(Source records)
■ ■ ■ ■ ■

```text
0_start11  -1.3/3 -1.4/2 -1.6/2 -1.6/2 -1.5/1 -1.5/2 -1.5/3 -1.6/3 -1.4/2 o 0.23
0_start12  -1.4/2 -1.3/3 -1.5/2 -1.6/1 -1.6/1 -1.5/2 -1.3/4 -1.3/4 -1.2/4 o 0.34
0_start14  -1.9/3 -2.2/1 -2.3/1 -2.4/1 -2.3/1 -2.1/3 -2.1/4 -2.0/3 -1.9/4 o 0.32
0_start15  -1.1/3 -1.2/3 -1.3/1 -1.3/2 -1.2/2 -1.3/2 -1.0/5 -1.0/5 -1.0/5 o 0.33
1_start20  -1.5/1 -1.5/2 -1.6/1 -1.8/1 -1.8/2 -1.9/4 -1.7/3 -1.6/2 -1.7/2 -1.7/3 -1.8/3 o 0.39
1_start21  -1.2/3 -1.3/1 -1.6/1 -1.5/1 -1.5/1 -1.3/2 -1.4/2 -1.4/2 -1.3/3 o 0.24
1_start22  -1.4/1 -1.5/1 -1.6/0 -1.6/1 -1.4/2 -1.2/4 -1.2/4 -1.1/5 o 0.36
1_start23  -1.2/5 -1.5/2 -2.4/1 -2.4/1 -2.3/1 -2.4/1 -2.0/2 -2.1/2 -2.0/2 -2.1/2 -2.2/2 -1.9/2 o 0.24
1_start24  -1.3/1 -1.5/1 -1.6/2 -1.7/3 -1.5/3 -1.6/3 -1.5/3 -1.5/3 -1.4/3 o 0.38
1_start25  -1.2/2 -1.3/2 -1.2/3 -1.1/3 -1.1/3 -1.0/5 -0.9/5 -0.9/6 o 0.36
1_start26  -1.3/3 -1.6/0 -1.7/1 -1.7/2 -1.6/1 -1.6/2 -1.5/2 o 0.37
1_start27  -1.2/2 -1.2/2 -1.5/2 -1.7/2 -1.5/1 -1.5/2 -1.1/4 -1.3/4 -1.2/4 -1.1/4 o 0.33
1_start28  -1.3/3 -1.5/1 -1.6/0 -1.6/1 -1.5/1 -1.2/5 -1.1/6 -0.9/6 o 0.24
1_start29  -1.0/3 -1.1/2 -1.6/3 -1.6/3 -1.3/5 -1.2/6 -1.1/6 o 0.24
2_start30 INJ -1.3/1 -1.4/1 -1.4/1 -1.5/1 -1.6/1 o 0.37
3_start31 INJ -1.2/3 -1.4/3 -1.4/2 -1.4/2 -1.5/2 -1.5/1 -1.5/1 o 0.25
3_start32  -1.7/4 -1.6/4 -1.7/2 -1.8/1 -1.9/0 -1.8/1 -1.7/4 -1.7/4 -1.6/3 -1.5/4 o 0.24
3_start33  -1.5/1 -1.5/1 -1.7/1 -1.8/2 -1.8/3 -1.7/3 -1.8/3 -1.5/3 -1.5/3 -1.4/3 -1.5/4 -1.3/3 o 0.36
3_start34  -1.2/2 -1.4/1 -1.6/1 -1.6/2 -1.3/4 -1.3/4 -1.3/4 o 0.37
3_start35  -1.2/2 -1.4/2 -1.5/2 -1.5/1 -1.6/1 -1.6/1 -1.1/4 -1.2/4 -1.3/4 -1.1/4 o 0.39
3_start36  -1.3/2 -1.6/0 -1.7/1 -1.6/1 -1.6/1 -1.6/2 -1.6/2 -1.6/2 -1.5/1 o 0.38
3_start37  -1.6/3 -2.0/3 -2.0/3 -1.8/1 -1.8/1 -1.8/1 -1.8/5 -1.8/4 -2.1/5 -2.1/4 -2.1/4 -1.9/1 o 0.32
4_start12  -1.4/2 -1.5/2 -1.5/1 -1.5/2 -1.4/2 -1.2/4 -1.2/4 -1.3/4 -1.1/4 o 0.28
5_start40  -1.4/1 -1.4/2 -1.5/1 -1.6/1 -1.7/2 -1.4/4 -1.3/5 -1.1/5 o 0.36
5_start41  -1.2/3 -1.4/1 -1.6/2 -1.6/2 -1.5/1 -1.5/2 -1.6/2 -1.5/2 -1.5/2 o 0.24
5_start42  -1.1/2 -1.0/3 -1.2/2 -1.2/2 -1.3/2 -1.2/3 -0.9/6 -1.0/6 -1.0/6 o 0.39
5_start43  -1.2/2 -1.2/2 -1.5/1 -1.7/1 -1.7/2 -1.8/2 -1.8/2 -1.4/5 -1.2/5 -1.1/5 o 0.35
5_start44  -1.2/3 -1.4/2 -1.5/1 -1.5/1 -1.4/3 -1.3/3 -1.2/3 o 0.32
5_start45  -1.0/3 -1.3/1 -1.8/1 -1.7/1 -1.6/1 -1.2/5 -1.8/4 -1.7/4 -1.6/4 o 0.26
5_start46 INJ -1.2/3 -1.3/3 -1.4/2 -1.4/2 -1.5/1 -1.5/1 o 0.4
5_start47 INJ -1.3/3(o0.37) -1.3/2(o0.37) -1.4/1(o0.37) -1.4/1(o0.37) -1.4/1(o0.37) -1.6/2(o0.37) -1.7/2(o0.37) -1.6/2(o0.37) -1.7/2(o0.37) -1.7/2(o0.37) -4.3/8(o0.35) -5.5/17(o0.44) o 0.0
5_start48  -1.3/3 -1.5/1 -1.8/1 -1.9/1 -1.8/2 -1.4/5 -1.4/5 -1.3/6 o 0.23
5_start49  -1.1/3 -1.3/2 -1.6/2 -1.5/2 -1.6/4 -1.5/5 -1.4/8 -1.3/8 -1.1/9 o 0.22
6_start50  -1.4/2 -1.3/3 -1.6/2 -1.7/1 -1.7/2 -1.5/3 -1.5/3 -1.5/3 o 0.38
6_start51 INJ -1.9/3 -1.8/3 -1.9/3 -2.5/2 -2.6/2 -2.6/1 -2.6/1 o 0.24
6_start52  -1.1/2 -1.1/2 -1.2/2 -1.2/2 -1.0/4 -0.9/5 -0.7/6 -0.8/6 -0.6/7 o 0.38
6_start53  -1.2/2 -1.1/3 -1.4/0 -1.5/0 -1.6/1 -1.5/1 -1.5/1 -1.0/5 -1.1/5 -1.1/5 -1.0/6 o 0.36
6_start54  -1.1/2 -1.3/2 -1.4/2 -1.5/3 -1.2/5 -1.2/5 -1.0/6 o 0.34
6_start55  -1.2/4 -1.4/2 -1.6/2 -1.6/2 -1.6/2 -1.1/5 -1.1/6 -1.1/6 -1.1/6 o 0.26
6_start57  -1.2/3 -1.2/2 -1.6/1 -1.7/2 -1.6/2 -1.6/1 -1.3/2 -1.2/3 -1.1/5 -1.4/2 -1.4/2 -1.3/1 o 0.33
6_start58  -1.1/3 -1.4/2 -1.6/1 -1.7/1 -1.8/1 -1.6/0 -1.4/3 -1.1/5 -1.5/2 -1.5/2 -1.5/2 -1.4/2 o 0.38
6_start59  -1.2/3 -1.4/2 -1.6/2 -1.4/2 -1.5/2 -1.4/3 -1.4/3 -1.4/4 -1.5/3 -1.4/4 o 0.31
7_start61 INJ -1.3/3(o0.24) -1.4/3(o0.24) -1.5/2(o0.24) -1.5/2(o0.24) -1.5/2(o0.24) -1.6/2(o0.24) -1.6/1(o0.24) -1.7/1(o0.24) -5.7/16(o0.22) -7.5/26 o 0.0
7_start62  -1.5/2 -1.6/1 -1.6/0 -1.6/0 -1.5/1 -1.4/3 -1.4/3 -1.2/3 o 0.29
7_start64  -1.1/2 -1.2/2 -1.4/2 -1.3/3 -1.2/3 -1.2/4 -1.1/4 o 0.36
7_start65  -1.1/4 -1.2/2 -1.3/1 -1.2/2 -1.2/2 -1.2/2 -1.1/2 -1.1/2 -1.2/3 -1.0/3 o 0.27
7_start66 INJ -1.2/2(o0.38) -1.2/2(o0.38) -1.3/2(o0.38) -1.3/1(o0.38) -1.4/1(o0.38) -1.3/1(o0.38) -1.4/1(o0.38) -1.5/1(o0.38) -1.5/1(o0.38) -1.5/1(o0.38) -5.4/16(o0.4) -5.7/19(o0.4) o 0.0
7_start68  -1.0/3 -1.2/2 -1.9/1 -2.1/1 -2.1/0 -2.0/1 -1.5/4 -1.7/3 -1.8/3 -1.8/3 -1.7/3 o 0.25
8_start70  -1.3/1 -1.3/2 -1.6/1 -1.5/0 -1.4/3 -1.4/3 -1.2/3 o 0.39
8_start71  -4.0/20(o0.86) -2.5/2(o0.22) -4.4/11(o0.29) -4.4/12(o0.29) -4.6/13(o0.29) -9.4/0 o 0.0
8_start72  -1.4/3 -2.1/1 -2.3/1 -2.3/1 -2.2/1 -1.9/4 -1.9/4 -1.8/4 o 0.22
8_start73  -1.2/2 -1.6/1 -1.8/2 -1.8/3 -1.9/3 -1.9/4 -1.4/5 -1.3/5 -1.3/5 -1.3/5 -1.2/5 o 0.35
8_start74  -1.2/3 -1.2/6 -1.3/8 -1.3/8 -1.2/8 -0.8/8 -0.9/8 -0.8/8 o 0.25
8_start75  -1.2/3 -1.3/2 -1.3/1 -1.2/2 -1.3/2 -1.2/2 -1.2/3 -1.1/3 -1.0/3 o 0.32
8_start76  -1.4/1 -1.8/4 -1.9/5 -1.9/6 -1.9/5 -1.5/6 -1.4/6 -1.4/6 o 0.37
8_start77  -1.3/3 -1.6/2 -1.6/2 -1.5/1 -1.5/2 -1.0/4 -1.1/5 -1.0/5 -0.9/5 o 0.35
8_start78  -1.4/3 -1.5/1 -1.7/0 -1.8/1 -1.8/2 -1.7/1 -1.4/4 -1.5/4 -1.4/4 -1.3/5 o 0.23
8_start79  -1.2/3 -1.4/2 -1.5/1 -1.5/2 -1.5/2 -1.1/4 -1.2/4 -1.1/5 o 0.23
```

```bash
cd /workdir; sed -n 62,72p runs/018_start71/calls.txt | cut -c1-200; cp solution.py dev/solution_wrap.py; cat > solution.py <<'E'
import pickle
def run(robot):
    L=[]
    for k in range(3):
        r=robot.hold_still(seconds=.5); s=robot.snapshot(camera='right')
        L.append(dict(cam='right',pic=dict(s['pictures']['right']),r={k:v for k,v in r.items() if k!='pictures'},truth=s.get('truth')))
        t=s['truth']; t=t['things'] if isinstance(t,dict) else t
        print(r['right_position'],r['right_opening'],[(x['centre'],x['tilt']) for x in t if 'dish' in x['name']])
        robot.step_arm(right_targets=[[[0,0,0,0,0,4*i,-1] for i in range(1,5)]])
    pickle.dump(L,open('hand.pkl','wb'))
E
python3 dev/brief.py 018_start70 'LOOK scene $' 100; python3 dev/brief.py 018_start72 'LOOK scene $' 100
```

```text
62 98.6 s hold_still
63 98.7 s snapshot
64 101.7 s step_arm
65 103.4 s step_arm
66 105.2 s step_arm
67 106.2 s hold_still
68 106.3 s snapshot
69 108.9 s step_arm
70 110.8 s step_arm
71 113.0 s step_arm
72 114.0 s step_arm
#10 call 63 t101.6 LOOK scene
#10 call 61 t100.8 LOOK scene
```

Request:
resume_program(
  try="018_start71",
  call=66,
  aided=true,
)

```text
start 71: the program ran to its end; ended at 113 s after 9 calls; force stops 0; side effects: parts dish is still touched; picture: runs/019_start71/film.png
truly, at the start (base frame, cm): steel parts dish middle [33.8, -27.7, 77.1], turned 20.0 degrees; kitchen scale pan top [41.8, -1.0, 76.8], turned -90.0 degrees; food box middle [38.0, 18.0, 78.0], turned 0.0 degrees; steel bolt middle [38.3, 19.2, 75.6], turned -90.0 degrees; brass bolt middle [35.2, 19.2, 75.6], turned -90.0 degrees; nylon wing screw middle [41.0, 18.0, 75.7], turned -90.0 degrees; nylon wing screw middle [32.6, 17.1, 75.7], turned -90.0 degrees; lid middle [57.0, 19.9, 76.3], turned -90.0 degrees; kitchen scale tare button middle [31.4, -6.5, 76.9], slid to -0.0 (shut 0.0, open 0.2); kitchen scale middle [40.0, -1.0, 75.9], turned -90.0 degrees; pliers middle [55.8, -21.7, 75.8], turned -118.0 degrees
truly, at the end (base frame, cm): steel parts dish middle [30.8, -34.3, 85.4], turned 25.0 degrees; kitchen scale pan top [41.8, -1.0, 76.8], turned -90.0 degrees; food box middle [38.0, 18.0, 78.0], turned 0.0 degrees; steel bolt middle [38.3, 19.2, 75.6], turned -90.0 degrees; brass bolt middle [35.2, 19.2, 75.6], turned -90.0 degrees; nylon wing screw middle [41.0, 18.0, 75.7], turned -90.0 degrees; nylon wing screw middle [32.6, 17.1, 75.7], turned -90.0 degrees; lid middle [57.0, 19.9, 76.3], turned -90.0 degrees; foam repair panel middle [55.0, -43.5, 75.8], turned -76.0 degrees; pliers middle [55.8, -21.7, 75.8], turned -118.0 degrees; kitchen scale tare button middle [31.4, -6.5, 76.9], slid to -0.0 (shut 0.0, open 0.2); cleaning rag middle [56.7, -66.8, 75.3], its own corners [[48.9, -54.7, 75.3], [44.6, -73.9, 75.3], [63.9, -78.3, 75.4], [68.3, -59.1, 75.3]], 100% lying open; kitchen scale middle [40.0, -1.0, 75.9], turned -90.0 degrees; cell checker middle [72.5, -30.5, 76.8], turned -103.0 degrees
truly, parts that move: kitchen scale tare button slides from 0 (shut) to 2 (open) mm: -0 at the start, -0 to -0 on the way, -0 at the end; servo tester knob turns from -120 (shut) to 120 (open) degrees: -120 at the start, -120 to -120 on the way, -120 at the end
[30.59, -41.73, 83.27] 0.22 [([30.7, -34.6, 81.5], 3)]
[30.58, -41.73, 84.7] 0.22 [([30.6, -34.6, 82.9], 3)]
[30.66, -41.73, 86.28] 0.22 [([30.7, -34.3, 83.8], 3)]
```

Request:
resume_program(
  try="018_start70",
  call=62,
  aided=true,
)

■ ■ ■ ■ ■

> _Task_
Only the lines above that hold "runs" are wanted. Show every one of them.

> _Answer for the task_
cd /workdir; sed -n 62,72p runs/018_start71/calls.txt | cut -c1-200; cp solution.py dev/solution_wrap.py; cat > solution.py <<'E'
start 71: the program ran to its end; ended at 113 s after 9 calls; force stops 0; side effects: parts dish is still touched; picture: runs/019_start71/film.png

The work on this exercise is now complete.